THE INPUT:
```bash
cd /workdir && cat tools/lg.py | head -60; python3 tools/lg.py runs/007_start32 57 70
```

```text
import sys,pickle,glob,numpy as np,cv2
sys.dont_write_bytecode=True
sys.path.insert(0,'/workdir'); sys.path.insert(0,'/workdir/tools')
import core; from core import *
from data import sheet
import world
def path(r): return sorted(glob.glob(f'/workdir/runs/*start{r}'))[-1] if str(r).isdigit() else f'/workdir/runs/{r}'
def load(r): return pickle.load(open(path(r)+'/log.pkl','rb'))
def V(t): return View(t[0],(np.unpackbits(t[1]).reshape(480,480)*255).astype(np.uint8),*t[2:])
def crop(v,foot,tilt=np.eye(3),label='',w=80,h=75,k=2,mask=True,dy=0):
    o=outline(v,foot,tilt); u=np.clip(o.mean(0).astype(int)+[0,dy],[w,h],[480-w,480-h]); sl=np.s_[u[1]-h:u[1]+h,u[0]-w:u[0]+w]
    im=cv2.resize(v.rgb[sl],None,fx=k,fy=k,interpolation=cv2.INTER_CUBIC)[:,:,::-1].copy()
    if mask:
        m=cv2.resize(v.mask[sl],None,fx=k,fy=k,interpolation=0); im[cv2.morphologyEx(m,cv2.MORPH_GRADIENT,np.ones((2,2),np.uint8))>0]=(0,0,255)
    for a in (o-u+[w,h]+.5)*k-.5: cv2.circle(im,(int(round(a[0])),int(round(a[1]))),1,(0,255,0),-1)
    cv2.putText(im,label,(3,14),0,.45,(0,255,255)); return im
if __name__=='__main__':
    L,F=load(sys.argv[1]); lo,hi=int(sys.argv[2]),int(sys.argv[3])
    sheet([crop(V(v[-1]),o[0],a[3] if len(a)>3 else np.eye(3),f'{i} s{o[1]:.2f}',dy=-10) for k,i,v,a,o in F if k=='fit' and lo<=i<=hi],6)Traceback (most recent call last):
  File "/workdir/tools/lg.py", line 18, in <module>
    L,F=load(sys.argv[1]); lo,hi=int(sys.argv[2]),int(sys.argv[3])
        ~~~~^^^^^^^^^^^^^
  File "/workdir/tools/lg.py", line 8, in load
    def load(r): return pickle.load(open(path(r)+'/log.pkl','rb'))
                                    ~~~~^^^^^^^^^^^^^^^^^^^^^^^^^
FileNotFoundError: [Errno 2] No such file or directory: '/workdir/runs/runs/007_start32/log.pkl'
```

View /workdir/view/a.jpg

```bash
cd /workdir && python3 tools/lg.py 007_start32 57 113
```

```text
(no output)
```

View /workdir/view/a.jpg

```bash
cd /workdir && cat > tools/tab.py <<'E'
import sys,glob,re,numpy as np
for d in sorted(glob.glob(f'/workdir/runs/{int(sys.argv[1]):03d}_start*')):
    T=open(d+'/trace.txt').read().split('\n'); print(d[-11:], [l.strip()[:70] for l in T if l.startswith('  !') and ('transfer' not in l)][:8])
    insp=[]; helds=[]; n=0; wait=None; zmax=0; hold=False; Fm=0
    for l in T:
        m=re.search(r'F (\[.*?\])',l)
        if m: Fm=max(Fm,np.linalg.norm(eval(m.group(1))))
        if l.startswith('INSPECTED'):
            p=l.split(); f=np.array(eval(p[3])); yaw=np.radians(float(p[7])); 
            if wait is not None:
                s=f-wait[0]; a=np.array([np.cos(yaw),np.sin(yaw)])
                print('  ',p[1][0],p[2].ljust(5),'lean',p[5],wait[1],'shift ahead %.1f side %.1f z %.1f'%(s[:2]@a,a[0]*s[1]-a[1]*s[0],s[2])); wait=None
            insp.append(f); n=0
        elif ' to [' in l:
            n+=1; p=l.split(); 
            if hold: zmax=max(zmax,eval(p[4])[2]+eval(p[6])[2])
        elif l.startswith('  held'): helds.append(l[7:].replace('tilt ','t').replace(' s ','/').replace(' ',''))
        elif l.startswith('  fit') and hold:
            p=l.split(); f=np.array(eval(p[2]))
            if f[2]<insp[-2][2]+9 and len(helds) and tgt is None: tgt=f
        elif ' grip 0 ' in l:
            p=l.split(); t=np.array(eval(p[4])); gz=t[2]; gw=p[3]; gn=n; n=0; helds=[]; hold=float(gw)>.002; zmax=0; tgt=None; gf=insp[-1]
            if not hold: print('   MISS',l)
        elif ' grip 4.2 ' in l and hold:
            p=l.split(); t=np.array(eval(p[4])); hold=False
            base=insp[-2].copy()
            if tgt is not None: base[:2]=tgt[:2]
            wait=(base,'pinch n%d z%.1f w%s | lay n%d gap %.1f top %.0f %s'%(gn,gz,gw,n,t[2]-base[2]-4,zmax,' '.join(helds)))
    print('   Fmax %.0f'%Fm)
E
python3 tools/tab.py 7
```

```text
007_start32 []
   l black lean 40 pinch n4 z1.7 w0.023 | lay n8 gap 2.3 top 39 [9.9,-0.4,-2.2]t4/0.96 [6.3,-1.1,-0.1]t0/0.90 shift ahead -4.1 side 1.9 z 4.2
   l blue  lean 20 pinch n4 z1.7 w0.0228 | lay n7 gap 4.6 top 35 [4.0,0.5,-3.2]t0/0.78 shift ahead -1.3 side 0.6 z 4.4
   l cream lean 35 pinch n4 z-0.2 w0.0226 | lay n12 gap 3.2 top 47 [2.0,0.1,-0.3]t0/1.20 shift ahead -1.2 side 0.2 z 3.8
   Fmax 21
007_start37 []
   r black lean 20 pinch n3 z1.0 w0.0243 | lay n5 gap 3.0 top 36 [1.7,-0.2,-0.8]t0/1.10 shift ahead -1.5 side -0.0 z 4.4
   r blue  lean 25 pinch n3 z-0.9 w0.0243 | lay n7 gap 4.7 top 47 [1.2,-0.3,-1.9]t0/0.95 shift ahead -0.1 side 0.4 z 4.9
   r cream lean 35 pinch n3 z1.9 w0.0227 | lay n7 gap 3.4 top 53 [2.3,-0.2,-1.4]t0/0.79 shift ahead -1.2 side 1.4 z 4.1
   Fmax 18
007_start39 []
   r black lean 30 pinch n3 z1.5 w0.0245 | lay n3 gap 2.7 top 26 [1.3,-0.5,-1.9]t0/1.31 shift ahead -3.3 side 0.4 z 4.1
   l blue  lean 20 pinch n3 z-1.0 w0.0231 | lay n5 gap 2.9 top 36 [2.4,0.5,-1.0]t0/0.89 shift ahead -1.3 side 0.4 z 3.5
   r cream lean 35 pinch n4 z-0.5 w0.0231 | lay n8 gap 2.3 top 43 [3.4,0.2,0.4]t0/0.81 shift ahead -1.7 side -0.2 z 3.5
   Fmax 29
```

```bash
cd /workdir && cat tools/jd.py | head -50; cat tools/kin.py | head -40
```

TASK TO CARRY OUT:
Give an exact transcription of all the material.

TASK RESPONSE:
```bash
cd /workdir && cat tools/lg.py | head -60; python3 tools/lg.py runs/007_start32 57 70
```

```text
import sys,pickle,glob,numpy as np,cv2
sys.dont_write_bytecode=True
sys.path.insert(0,'/workdir'); sys.path.insert(0,'/workdir/tools')
import core; from core import *
from data import sheet
import world
def path(r): return sorted(glob.glob(f'/workdir/runs/*start{r}'))[-1] if str(r).isdigit() else f'/workdir/runs/{r}'
def load(r): return pickle.load(open(path(r)+'/log.pkl','rb'))
def V(t): return View(t[0],(np.unpackbits(t[1]).reshape(480,480)*255).astype(np.uint8),*t[2:])
def crop(v,foot,tilt=np.eye(3),label='',w=80,h=75,k=2,mask=True,dy=0):
    o=outline(v,foot,tilt); u=np.clip(o.mean(0).astype(int)+[0,dy],[w,h],[480-w,480-h]); sl=np.s_[u[1]-h:u[1]+h,u[0]-w:u[0]+w]
    im=cv2.resize(v.rgb[sl],None,fx=k,fy=k,interpolation=cv2.INTER_CUBIC)[:,:,::-1].copy()
    if mask:
        m=cv2.resize(v.mask[sl],None,fx=k,fy=k,interpolation=0); im[cv2.morphologyEx(m,cv2.MORPH_GRADIENT,np.ones((2,2),np.uint8))>0]=(0,0,255)
    for a in (o-u+[w,h]+.5)*k-.5: cv2.circle(im,(int(round(a[0])),int(round(a[1]))),1,(0,255,0),-1)
    cv2.putText(im,label,(3,14),0,.45,(0,255,255)); return im
if __name__=='__main__':
    L,F=load(sys.argv[1]); lo,hi=int(sys.argv[2]),int(sys.argv[3])
    sheet([crop(V(v[-1]),o[0],a[3] if len(a)>3 else np.eye(3),f'{i} s{o[1]:.2f}',dy=-10) for k,i,v,a,o in F if k=='fit' and lo<=i<=hi],6)Traceback (most recent call last):
  File "/workdir/tools/lg.py", line 18, in <module>
    L,F=load(sys.argv[1]); lo,hi=int(sys.argv[2]),int(sys.argv[3])
        ~~~~^^^^^^^^^^^^^
  File "/workdir/tools/lg.py", line 8, in load
    def load(r): return pickle.load(open(path(r)+'/log.pkl','rb'))
                                    ~~~~^^^^^^^^^^^^^^^^^^^^^^^^^
FileNotFoundError: [Errno 2] No such file or directory: '/workdir/runs/runs/007_start32/log.pkl'
```

View /workdir/view/a.jpg

```bash
cd /workdir && python3 tools/lg.py 007_start32 57 113
```

```text
(no output)
```

View /workdir/view/a.jpg

```bash
cd /workdir && cat > tools/tab.py <<'E'
import sys,glob,re,numpy as np
for d in sorted(glob.glob(f'/workdir/runs/{int(sys.argv[1]):03d}_start*')):
    T=open(d+'/trace.txt').read().split('\n'); print(d[-11:], [l.strip()[:70] for l in T if l.startswith('  !') and ('transfer' not in l)][:8])
    insp=[]; helds=[]; n=0; wait=None; zmax=0; hold=False; Fm=0
    for l in T:
        m=re.search(r'F (\[.*?\])',l)
        if m: Fm=max(Fm,np.linalg.norm(eval(m.group(1))))
        if l.startswith('INSPECTED'):
            p=l.split(); f=np.array(eval(p[3])); yaw=np.radians(float(p[7])); 
            if wait is not None:
                s=f-wait[0]; a=np.array([np.cos(yaw),np.sin(yaw)])
                print('  ',p[1][0],p[2].ljust(5),'lean',p[5],wait[1],'shift ahead %.1f side %.1f z %.1f'%(s[:2]@a,a[0]*s[1]-a[1]*s[0],s[2])); wait=None
            insp.append(f); n=0
        elif ' to [' in l:
            n+=1; p=l.split(); 
            if hold: zmax=max(zmax,eval(p[4])[2]+eval(p[6])[2])
        elif l.startswith('  held'): helds.append(l[7:].replace('tilt ','t').replace(' s ','/').replace(' ',''))
        elif l.startswith('  fit') and hold:
            p=l.split(); f=np.array(eval(p[2]))
            if f[2]<insp[-2][2]+9 and len(helds) and tgt is None: tgt=f
        elif ' grip 0 ' in l:
            p=l.split(); t=np.array(eval(p[4])); gz=t[2]; gw=p[3]; gn=n; n=0; helds=[]; hold=float(gw)>.002; zmax=0; tgt=None; gf=insp[-1]
            if not hold: print('   MISS',l)
        elif ' grip 4.2 ' in l and hold:
            p=l.split(); t=np.array(eval(p[4])); hold=False
            base=insp[-2].copy()
            if tgt is not None: base[:2]=tgt[:2]
            wait=(base,'pinch n%d z%.1f w%s | lay n%d gap %.1f top %.0f %s'%(gn,gz,gw,n,t[2]-base[2]-4,zmax,' '.join(helds)))
    print('   Fmax %.0f'%Fm)
E
python3 tools/tab.py 7
```

```text
007_start32 []
   l black lean 40 pinch n4 z1.7 w0.023 | lay n8 gap 2.3 top 39 [9.9,-0.4,-2.2]t4/0.96 [6.3,-1.1,-0.1]t0/0.90 shift ahead -4.1 side 1.9 z 4.2
   l blue  lean 20 pinch n4 z1.7 w0.0228 | lay n7 gap 4.6 top 35 [4.0,0.5,-3.2]t0/0.78 shift ahead -1.3 side 0.6 z 4.4
   l cream lean 35 pinch n4 z-0.2 w0.0226 | lay n12 gap 3.2 top 47 [2.0,0.1,-0.3]t0/1.20 shift ahead -1.2 side 0.2 z 3.8
   Fmax 21
007_start37 []
   r black lean 20 pinch n3 z1.0 w0.0243 | lay n5 gap 3.0 top 36 [1.7,-0.2,-0.8]t0/1.10 shift ahead -1.5 side -0.0 z 4.4
   r blue  lean 25 pinch n3 z-0.9 w0.0243 | lay n7 gap 4.7 top 47 [1.2,-0.3,-1.9]t0/0.95 shift ahead -0.1 side 0.4 z 4.9
   r cream lean 35 pinch n3 z1.9 w0.0227 | lay n7 gap 3.4 top 53 [2.3,-0.2,-1.4]t0/0.79 shift ahead -1.2 side 1.4 z 4.1
   Fmax 18
007_start39 []
   r black lean 30 pinch n3 z1.5 w0.0245 | lay n3 gap 2.7 top 26 [1.3,-0.5,-1.9]t0/1.31 shift ahead -3.3 side 0.4 z 4.1
   l blue  lean 20 pinch n3 z-1.0 w0.0231 | lay n5 gap 2.9 top 36 [2.4,0.5,-1.0]t0/0.89 shift ahead -1.3 side 0.4 z 3.5
   r cream lean 35 pinch n4 z-0.5 w0.0231 | lay n8 gap 2.3 top 43 [3.4,0.2,0.4]t0/0.81 shift ahead -1.7 side -0.2 z 3.5
   Fmax 29
```

```bash
cd /workdir && cat tools/jd.py | head -50; cat tools/kin.py | head -40
```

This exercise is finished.